Alors que la sphère congolaise bruisse de spéculations sur la santé du président rwandais Paul Kagame, le député national Patrick Matata choisit un tout autre cap. Depuis Kisangani, l’élu exhorte ses compatriotes à tourner le regard vers l’essentiel : la transformation profonde de la République démocratique du Congo (RDC), loin des mirages d’une victoire symbolique fondée sur le sort d’un homme.
« Qu’il soit mort ou vivant, notre destin dépend de nous-mêmes », a tranché Patrick Matata dans un message au ton grave, mais résolument tourné vers la reconstruction nationale. Pour lui, l’avenir de la RDC ne se jouera ni à Kigali ni dans les couloirs de rumeurs, mais dans un sursaut de conscience et d’action de ses propres citoyens.
Rejetant toute tentation de triomphalisme à l’idée d’un affaiblissement du régime rwandais, le député de Kisangani rappelle que le Rwanda s’est doté d’un écosystème sociopolitique solide, bâti sur sa propre dynamique régionale. Une leçon à méditer, selon lui, pour une RDC encore trop dépendante de facteurs extérieurs pour expliquer ses faiblesses internes.
Matata va plus loin en posant les véritables questions qui, selon lui, devraient occuper l’agenda national : « Quelle gouvernance pratiquons-nous ? Quel rapport avons-nous au travail, à l’argent, au temps ? Sommes-nous capables d’innovation, de discipline, de vision collective ? » Autant de défis que la nation congolaise doit relever pour espérer une réelle émancipation.
Son appel sonne comme une alerte : la survie et la montée en puissance du pays ne viendront ni de la chute d’un ennemi historique ni de discours martiaux, mais d’un effort collectif pour transformer la mentalité nationale.
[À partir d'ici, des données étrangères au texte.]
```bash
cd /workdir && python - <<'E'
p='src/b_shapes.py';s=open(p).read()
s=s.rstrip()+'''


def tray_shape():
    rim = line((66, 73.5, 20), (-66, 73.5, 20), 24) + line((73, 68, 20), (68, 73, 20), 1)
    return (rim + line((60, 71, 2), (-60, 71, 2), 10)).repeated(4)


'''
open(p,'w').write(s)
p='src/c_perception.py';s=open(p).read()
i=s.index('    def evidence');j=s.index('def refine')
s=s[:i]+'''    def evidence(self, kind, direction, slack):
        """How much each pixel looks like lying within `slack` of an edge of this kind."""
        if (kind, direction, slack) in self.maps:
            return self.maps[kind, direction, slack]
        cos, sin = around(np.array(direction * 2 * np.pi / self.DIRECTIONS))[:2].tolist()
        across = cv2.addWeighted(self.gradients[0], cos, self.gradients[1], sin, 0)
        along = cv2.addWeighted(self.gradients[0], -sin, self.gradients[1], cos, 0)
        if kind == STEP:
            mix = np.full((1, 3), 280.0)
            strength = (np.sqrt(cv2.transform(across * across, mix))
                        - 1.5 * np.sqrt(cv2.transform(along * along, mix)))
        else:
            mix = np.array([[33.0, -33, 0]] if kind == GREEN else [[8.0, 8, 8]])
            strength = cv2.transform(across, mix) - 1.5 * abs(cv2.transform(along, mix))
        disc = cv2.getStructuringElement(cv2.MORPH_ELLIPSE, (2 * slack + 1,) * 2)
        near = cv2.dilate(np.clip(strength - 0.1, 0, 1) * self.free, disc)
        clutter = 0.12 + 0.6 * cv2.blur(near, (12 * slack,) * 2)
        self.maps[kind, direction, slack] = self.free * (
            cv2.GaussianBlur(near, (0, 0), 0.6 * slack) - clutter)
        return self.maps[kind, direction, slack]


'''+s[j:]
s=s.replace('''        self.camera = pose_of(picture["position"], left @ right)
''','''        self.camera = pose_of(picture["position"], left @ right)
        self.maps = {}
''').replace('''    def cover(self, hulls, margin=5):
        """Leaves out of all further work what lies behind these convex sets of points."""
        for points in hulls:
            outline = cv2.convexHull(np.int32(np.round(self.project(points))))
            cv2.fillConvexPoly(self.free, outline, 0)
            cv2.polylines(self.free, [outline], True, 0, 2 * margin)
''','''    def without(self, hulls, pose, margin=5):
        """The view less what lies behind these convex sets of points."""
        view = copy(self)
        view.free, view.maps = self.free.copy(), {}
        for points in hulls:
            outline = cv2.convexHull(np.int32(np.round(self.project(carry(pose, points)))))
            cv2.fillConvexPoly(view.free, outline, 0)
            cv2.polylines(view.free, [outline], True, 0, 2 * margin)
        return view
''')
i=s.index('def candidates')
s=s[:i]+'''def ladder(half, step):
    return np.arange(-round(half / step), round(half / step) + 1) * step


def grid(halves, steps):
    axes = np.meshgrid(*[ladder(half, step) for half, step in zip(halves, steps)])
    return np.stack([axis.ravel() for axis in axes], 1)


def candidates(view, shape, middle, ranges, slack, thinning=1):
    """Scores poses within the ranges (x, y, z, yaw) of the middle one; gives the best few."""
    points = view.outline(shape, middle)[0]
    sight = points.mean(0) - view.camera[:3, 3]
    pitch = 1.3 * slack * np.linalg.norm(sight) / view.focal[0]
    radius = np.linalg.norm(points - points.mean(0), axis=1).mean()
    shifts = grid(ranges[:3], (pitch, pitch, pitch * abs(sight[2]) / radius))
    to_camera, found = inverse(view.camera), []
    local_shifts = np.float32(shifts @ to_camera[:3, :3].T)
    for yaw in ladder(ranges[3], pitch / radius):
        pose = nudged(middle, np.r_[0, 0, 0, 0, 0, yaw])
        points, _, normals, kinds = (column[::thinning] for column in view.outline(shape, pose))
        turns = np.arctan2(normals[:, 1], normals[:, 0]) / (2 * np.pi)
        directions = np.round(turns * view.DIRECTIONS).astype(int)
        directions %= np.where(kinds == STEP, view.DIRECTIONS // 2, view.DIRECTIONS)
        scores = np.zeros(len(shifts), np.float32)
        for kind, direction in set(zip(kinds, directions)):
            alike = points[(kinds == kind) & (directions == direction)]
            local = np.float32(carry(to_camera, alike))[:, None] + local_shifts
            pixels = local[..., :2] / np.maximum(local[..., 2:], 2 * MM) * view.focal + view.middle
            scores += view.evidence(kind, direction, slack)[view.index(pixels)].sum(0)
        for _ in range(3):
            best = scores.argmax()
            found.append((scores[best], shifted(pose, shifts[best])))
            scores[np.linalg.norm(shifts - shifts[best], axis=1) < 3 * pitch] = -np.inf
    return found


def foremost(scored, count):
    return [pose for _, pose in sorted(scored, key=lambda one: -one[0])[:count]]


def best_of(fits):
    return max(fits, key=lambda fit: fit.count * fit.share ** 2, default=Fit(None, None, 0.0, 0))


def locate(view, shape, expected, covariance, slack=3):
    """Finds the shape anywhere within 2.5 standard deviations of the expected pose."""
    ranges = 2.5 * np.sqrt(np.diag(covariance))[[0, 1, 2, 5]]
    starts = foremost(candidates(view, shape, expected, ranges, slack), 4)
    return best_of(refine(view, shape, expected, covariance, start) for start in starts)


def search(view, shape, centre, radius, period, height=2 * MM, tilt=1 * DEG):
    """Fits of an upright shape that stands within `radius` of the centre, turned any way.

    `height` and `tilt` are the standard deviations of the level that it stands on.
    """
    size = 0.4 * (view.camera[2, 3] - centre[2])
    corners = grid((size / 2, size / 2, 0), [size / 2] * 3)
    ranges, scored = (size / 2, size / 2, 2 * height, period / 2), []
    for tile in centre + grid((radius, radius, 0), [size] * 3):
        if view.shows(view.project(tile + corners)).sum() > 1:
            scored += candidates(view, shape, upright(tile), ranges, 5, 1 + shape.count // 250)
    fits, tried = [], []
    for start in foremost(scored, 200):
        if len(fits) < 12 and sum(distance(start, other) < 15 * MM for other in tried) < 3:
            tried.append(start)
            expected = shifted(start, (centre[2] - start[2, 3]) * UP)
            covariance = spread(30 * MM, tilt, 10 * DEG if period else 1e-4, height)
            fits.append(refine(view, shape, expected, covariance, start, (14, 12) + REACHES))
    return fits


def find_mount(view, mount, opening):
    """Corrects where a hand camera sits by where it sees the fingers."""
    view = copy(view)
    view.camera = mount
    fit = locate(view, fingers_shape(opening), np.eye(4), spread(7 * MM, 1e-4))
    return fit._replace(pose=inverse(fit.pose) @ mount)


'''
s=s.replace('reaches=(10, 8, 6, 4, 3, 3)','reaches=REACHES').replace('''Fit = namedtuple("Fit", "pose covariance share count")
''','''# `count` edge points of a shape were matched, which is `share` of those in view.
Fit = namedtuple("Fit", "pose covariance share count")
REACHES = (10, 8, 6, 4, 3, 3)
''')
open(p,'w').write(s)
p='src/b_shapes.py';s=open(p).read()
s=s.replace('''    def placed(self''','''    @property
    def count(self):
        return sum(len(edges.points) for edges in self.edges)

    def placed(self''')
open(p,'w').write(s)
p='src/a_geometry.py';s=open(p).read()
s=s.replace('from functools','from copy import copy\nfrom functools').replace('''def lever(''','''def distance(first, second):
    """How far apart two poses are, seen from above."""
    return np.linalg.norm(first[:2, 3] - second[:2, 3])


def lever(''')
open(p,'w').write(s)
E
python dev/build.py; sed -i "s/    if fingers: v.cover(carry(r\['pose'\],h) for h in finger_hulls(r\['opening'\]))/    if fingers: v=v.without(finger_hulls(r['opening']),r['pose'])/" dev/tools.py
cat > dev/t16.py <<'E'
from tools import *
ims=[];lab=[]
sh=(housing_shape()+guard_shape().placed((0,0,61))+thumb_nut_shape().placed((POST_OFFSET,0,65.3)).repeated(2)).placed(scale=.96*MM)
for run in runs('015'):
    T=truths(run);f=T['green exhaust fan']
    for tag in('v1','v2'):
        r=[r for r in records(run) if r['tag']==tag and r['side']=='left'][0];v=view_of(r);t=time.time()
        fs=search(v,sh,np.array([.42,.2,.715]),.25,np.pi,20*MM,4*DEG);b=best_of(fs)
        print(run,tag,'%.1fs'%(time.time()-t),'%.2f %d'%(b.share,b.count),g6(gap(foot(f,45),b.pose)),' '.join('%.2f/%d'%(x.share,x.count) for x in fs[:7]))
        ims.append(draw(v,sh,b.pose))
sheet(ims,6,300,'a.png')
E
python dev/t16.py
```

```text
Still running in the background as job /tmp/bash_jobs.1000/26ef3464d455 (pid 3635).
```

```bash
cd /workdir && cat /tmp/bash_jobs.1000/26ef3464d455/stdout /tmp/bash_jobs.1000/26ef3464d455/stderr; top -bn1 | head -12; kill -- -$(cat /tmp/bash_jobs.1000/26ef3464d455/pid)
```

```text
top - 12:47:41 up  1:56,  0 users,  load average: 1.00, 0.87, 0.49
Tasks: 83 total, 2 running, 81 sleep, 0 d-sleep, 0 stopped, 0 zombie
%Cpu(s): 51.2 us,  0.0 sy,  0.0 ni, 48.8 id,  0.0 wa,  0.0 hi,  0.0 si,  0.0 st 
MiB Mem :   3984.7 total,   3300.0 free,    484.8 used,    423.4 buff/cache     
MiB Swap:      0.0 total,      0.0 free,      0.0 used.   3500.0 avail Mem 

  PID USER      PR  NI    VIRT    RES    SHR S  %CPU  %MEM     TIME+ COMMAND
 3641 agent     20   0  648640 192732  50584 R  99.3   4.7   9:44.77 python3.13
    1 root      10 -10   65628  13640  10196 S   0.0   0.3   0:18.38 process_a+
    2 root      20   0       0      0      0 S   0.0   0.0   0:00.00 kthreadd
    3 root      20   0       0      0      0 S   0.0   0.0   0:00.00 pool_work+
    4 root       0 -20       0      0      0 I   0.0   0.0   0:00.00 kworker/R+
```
Il plaide pour une « métamorphose culturelle », seule capable d’ancrer une souveraineté durable et une stabilité interne.
Dans un contexte régional explosif, où les tensions se doublent d’instabilités internes, l’Honorable Matata appelle à une recentralisation du débat. Il invite les Congolais à cesser de chercher des boucs émissaires et à concentrer leurs énergies sur la réforme des institutions, l’amélioration des conditions de vie et la consolidation du vivre-ensemble.
En définitive, le message du député de Kisangani est clair : la véritable puissance congolaise naîtra de l’intérieur. Le développement, la paix et la prospérité ne tomberont pas du ciel, ni de la mort d’un adversaire, mais d’une volonté ferme, enracinée dans la lucidité, la responsabilité et la cohésion nationale.